Sterling Hughes is right. The Web is becoming too complicated for its own good. I have a long list of new technologies I have to learn if I’m going to understand how to build “modern” web pages.

One big reason for the triumph of the Web is that it was so easy to build sites with HTML. New standards and theoretical purity are beginning to stand in opposition to the beauty and simplicity of “good enough”. The good news is that “good enough” usually wins in the end.

Sterling’s post inspired Jeremy Zawodny’s praise of Moveable Type for its simplicity and hackability. It’s difficult to think of a single piece of software that is as loved as MT. Certainly there are no other content management systems are as loved by their users.

I love CSS because it has simplified my site design, markup, and therefore maintenance immeasurably and has inspired me to play around with site design and structure. I felt the same way about tables for a month, but eventually changing table-based designs made my head hurt.

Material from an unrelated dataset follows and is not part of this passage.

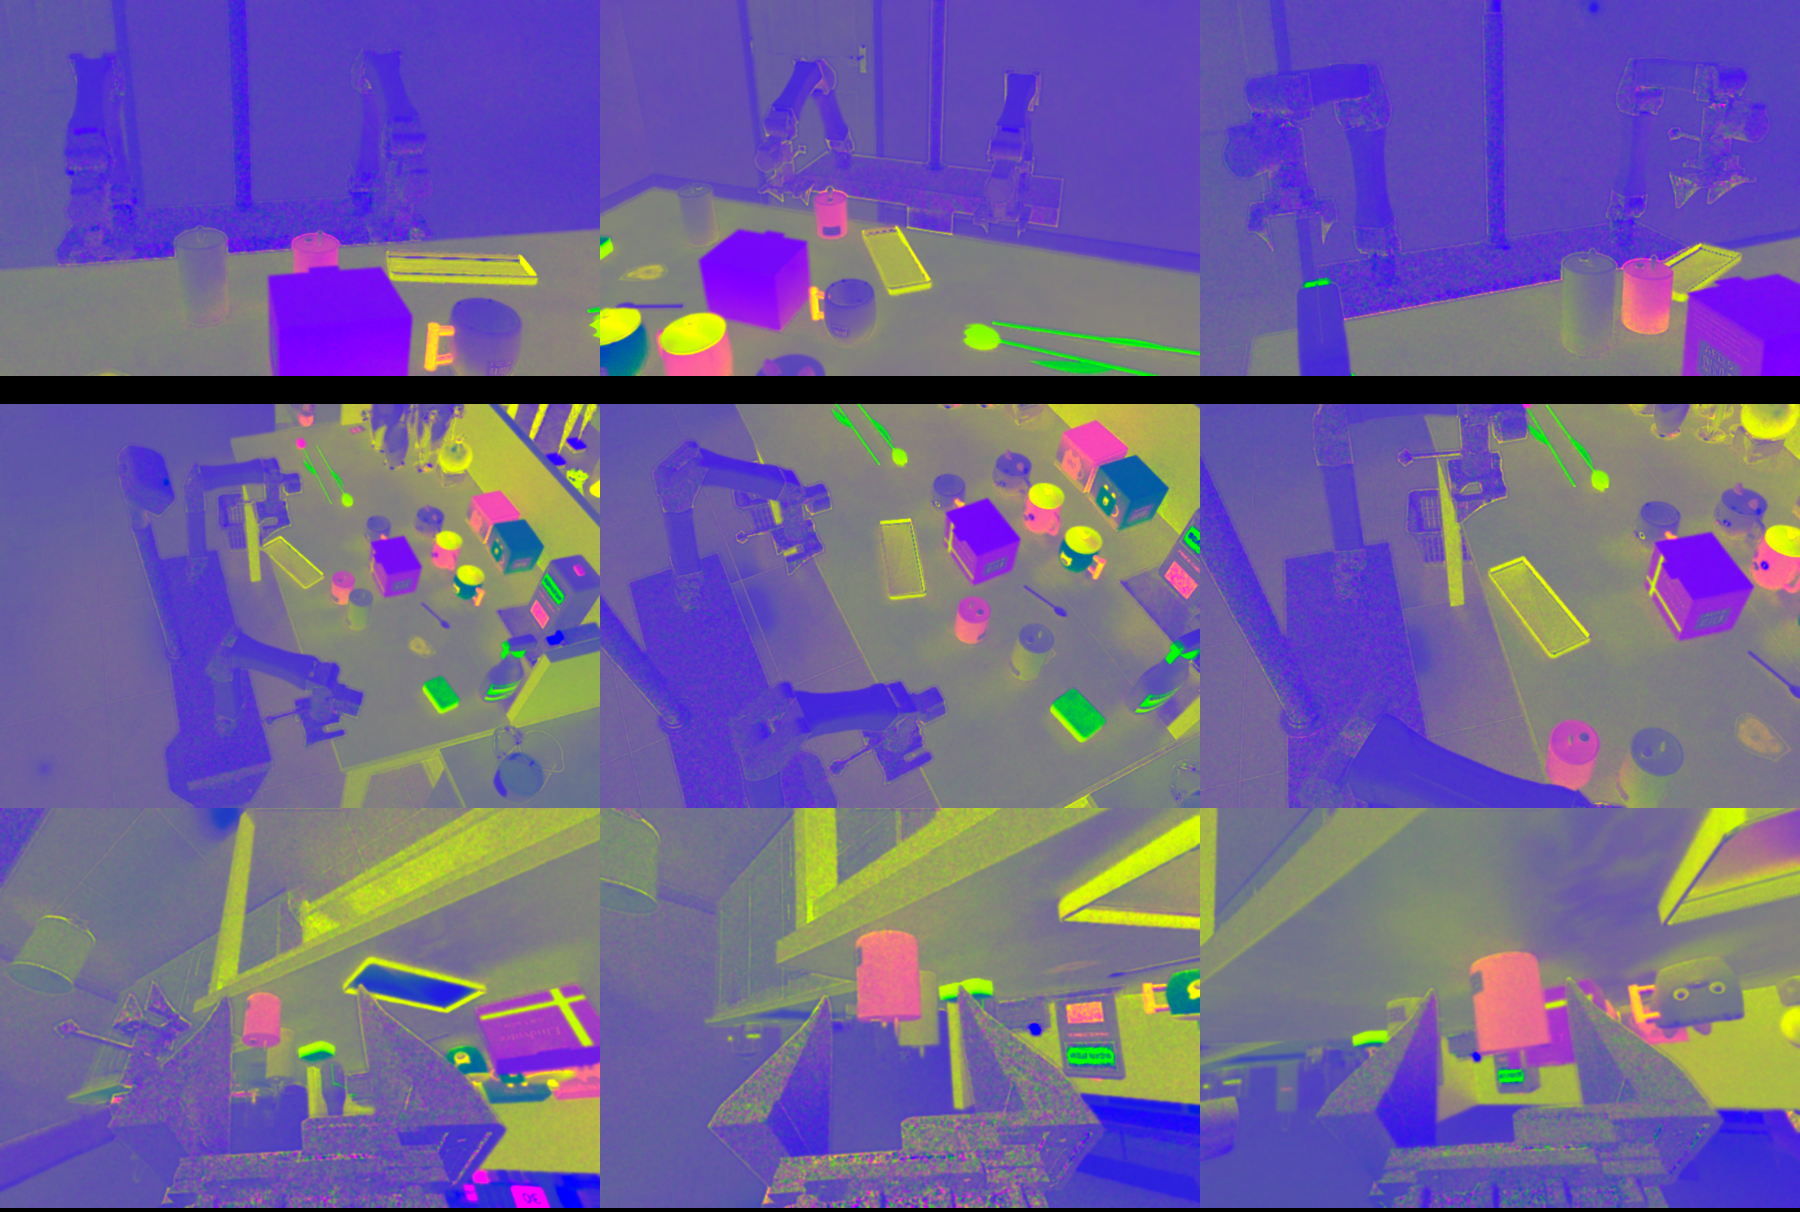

Are you laying out the Unwelcome Mat?

Steve Yelvington says that unless readers are willing to accept Javascript, they’re unwelcome on most newspaper Web sites:

Another common complaint is “it doesn’t work with Javascript turned off.” Well, here’s a wake-up call: Since we often use Javascript to deliver advertising, users with Javascript disabled aren’t particularly welcome. They’re not participating in the fundamental free trade that enables news sites to exist: Your attention (which I can sell to my advertisers) in exchange for my content.

Why turn away readers?

Steve says it’s a limitation of Open AdStream, which is used by most newspaper sites. It seems to me that this is not the users’ problem to fix by welcoming Javascript. It’s the publishers’ problem to fix by figuring out a way to serve ads to users to who choose not to let you run programs on their computers.